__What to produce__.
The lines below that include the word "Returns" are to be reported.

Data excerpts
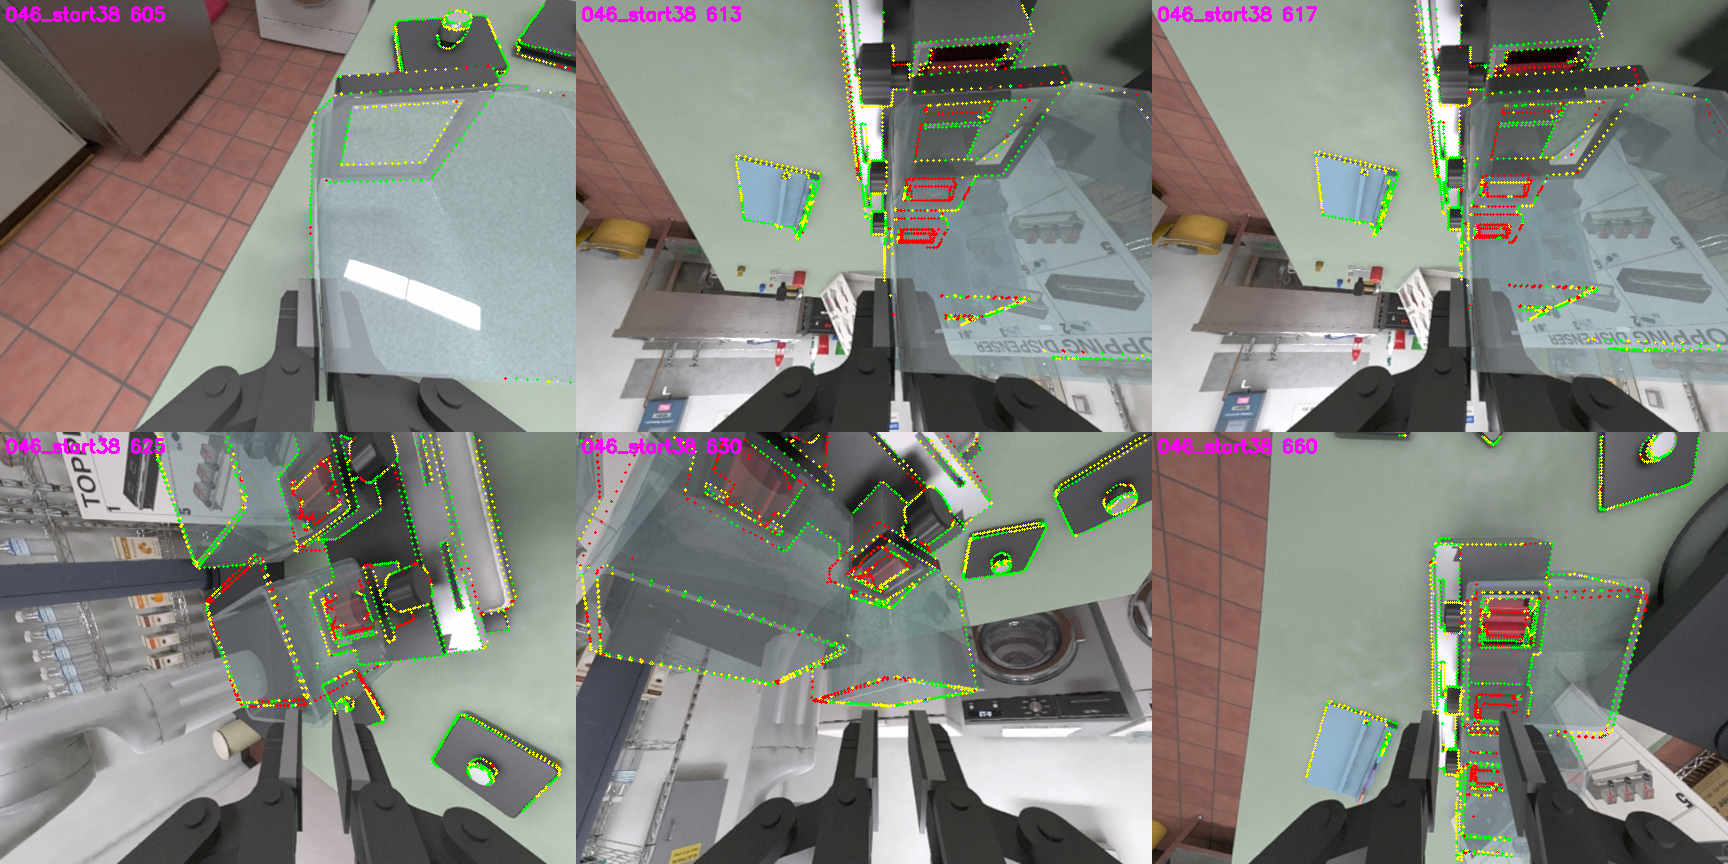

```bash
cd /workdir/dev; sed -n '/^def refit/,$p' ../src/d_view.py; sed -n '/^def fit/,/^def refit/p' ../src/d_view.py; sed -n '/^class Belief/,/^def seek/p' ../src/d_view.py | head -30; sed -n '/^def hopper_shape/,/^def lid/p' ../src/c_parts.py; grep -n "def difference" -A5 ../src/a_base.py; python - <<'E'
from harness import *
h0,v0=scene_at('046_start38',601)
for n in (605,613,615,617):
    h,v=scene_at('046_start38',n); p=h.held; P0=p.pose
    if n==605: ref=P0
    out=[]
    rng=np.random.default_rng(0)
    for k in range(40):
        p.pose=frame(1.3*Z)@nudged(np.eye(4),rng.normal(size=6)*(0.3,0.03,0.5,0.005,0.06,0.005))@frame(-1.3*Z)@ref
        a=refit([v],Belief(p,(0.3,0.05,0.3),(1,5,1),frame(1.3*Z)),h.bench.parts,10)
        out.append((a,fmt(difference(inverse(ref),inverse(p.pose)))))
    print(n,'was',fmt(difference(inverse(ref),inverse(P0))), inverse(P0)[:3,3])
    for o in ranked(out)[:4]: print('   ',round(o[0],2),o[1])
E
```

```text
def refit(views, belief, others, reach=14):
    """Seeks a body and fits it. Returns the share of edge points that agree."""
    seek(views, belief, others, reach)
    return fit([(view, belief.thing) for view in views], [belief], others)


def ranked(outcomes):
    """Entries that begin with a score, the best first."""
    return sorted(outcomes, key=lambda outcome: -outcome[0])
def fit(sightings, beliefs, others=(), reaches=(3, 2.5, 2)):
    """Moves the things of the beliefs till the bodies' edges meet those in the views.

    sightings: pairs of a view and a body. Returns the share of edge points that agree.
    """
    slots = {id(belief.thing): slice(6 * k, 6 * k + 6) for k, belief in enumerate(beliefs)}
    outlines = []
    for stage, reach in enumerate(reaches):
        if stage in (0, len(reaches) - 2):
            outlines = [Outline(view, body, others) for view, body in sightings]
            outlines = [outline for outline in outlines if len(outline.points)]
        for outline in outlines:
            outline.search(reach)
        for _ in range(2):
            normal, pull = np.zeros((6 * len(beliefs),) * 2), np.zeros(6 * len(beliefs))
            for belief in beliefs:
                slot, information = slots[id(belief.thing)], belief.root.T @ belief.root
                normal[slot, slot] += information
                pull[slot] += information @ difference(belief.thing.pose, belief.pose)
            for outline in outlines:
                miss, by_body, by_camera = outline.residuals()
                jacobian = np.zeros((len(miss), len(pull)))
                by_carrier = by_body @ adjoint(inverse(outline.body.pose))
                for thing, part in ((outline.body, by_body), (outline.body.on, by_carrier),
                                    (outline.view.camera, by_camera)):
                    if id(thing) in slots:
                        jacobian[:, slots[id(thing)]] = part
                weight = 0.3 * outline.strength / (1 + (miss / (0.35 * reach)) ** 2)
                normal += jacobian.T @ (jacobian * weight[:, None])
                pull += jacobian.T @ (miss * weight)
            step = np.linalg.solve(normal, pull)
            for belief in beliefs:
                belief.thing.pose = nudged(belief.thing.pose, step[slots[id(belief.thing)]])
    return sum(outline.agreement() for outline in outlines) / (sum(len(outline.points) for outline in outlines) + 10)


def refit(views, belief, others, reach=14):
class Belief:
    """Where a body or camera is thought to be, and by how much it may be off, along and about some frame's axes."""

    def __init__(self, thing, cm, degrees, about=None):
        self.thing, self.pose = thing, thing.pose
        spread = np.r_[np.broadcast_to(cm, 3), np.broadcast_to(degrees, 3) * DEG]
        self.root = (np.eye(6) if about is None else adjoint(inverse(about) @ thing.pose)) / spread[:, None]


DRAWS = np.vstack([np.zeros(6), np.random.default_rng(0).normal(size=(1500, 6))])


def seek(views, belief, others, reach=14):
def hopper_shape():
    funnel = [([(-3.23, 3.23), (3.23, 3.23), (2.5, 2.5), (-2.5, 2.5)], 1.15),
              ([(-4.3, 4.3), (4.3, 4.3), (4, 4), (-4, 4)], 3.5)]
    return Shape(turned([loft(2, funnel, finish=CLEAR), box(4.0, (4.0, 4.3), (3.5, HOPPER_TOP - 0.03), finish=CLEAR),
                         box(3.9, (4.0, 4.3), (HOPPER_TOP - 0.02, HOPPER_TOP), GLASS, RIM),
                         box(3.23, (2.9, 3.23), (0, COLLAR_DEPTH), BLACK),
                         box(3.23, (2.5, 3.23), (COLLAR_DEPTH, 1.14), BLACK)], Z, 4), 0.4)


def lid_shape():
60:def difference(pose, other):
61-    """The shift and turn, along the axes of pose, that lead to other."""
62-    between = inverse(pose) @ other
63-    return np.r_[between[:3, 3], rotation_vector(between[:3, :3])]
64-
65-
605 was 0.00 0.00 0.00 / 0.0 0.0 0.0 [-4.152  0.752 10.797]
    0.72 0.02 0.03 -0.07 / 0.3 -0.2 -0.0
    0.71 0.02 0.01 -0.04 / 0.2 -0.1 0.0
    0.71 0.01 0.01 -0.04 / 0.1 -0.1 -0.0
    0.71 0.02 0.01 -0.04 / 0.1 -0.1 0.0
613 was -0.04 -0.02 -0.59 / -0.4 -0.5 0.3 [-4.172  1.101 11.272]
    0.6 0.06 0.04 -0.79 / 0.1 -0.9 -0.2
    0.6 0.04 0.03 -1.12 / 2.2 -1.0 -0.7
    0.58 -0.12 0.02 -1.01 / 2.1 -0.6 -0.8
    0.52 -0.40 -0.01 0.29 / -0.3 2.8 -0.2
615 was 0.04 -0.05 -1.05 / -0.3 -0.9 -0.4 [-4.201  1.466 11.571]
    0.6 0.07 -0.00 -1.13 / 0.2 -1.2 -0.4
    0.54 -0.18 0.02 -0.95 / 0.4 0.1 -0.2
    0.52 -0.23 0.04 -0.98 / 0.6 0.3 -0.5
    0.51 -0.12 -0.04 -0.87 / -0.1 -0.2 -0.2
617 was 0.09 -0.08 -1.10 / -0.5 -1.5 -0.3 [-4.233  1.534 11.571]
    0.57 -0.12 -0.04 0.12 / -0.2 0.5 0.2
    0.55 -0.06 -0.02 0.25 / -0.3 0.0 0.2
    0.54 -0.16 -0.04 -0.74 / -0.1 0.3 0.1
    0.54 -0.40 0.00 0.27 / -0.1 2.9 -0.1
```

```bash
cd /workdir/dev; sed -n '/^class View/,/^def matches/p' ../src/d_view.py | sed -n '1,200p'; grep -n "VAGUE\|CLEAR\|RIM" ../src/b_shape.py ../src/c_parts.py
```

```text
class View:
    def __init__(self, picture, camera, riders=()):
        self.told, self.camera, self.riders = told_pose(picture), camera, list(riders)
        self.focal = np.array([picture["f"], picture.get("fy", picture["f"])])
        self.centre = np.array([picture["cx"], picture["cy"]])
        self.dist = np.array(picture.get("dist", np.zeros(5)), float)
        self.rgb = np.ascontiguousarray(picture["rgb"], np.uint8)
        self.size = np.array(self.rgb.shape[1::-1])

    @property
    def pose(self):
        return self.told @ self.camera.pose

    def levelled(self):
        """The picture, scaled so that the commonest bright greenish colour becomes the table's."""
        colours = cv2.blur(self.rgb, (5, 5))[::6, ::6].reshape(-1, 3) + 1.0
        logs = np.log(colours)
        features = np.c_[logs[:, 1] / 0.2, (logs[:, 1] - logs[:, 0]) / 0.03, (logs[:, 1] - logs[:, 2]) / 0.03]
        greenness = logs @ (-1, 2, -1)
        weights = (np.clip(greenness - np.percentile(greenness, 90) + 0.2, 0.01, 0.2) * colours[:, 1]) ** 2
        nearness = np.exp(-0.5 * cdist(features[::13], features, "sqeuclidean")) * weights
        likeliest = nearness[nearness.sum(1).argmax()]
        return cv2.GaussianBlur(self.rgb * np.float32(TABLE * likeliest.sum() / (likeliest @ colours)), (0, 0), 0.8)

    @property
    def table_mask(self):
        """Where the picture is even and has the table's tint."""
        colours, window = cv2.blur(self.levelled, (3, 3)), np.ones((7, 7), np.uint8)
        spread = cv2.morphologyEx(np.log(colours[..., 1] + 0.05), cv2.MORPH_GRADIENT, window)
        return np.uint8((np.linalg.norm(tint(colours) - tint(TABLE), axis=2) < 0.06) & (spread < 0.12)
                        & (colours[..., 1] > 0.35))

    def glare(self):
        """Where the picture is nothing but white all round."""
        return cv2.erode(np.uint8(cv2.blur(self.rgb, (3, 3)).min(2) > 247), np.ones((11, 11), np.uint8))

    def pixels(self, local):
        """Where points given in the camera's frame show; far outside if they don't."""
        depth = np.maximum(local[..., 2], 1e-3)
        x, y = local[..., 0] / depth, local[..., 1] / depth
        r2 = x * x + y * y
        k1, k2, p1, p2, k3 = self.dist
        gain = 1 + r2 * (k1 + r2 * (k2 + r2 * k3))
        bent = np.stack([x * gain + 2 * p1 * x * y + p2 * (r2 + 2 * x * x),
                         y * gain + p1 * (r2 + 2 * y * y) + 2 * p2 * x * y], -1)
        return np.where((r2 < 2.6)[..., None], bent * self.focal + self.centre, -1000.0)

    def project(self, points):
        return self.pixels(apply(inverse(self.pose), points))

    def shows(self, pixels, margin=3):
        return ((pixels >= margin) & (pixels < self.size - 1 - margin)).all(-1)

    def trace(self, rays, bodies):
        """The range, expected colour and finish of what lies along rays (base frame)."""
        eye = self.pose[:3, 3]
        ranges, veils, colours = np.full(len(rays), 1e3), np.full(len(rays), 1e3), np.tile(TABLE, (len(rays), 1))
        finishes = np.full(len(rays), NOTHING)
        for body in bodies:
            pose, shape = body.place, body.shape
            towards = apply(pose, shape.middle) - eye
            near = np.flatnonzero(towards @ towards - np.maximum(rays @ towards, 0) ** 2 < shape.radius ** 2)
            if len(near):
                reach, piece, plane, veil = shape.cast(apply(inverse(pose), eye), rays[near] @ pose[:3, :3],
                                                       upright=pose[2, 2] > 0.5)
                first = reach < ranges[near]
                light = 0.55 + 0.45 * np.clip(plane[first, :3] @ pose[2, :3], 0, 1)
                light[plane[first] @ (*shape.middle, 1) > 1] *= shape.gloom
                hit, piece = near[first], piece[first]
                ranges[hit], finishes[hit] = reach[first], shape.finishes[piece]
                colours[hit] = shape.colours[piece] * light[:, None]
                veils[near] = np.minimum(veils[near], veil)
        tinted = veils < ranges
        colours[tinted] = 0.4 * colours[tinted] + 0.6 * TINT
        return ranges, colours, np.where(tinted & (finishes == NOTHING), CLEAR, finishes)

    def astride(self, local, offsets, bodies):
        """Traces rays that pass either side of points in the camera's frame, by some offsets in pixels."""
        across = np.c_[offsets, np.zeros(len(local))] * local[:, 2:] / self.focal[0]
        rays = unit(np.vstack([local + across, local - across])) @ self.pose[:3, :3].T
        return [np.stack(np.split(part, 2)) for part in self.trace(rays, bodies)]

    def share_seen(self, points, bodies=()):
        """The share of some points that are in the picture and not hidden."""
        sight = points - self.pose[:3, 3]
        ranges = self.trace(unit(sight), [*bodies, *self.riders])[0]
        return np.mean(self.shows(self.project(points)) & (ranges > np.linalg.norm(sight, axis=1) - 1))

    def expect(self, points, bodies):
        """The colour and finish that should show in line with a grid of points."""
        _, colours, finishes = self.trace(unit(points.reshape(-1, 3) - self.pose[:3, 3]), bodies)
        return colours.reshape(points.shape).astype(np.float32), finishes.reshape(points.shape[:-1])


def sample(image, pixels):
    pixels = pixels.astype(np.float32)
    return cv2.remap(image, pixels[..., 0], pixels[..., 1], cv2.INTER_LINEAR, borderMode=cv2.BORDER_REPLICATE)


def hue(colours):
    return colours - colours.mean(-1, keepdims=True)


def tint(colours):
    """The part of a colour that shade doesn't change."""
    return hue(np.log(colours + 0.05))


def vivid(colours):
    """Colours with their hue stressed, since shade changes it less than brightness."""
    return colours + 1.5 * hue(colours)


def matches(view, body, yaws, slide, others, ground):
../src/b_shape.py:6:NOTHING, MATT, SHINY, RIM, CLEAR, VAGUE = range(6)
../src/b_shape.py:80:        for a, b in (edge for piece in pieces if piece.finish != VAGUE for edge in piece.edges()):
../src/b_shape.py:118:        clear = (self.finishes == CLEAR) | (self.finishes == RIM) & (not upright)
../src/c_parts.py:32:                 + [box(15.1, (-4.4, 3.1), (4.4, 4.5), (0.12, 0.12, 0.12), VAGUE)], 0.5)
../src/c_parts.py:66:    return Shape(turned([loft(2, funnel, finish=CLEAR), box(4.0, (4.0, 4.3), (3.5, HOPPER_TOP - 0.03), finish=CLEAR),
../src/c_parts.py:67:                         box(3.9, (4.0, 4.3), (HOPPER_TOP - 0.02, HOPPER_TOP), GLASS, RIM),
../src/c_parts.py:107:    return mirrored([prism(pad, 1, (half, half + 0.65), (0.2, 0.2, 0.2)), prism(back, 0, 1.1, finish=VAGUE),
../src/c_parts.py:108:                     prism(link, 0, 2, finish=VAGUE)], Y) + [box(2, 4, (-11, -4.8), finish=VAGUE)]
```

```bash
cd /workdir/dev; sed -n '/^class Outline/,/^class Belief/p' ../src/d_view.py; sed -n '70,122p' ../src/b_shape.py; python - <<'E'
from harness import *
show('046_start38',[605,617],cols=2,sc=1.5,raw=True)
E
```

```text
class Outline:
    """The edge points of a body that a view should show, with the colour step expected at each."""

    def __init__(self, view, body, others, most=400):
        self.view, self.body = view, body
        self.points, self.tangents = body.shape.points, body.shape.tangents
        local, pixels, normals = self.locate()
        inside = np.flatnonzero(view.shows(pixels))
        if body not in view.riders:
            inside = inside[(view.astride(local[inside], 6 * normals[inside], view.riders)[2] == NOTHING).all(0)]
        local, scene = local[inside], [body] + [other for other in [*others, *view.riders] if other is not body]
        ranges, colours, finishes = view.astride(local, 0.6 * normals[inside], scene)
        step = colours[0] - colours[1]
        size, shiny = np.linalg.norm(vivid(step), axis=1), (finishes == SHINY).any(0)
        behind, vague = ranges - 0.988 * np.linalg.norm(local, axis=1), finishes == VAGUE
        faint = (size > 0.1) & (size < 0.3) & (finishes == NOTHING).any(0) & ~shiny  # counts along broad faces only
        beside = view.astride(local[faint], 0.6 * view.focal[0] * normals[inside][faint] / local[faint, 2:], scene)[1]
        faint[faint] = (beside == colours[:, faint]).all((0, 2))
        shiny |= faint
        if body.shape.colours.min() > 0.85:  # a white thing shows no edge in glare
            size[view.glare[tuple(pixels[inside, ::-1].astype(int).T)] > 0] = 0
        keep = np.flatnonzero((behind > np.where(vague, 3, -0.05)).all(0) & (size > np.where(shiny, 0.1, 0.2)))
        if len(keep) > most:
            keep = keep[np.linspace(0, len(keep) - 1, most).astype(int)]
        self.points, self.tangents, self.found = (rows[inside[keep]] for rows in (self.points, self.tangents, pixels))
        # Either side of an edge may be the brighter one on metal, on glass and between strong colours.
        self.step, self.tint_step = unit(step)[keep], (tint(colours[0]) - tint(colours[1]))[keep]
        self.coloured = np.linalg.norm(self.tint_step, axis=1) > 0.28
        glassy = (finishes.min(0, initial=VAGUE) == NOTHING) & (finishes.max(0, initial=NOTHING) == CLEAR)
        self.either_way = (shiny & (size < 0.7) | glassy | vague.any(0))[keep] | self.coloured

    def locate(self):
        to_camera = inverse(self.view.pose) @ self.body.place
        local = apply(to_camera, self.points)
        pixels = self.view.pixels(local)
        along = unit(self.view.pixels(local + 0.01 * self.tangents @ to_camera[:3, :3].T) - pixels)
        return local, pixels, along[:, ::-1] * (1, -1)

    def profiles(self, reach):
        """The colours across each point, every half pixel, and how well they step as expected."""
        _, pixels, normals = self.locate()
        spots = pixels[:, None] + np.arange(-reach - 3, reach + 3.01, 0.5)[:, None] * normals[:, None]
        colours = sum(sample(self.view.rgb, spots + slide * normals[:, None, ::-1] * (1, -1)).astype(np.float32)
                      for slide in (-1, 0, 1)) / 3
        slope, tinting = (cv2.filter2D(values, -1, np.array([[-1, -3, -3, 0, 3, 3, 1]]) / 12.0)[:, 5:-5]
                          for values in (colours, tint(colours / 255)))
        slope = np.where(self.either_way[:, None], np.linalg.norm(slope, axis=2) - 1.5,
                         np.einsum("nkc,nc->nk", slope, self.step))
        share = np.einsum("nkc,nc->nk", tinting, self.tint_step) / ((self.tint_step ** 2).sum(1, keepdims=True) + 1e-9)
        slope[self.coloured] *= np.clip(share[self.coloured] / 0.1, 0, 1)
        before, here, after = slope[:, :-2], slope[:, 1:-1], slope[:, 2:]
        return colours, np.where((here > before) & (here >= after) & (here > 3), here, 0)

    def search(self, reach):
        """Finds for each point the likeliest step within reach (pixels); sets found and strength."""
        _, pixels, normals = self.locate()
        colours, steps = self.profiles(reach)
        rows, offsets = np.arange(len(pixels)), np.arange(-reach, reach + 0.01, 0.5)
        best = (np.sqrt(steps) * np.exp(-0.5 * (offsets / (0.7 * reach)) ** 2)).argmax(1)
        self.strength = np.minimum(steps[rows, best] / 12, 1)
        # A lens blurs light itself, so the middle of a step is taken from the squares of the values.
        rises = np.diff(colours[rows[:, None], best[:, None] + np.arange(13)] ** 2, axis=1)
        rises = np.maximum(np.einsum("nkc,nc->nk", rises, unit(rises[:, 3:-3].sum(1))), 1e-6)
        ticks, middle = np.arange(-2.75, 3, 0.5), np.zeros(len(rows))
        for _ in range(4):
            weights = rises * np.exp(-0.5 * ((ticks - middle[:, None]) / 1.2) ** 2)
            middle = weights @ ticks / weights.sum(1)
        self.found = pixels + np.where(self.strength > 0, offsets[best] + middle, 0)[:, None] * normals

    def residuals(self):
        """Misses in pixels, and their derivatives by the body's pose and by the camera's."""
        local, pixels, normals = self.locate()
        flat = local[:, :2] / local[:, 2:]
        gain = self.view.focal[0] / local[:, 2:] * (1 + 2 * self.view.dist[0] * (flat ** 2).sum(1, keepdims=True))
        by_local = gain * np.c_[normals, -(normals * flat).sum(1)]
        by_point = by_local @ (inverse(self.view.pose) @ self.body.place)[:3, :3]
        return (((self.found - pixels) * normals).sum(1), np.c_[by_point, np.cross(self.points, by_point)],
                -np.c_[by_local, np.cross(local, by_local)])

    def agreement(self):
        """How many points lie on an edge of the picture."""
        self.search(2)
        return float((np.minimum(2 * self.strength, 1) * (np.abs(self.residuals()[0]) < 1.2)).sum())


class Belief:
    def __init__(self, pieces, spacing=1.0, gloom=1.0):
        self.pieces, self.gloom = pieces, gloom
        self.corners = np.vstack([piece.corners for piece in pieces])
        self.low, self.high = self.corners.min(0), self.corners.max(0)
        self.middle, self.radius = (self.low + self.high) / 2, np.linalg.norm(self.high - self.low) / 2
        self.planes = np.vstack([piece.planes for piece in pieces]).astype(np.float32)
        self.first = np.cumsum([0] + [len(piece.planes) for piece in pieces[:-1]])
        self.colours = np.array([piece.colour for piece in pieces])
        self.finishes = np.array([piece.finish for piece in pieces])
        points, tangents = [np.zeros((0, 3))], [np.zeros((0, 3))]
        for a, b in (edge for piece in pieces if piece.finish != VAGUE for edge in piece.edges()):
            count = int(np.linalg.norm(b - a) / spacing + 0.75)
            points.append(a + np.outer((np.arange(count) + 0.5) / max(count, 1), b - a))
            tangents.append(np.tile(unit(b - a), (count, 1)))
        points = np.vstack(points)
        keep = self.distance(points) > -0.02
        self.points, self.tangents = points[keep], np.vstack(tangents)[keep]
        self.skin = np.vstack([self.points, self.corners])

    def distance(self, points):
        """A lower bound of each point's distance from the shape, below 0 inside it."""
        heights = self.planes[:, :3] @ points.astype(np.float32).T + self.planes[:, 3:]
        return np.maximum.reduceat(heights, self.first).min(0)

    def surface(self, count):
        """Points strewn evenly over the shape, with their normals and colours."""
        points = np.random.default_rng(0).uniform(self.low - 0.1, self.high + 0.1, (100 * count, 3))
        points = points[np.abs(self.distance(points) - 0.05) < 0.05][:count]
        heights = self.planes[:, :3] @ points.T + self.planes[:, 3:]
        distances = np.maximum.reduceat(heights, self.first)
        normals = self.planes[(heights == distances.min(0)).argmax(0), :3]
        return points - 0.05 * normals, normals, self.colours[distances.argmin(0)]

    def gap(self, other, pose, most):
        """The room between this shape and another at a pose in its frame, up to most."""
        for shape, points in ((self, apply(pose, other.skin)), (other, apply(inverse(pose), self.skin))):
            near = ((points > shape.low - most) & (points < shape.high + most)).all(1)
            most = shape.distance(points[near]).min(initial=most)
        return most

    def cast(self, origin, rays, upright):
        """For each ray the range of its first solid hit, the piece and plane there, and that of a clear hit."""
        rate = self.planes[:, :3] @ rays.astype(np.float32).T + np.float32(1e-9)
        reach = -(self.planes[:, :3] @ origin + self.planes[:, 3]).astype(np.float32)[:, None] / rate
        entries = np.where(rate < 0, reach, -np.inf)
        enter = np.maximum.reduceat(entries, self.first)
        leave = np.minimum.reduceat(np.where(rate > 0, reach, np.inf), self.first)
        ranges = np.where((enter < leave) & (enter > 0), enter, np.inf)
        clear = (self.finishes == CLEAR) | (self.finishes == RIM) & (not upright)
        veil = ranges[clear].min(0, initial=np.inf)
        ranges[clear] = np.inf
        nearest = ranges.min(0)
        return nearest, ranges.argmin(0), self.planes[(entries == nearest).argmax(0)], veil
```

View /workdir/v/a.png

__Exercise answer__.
    """Seeks a body and fits it. Returns the share of edge points that agree."""
    sightings: pairs of a view and a body. Returns the share of edge points that agree.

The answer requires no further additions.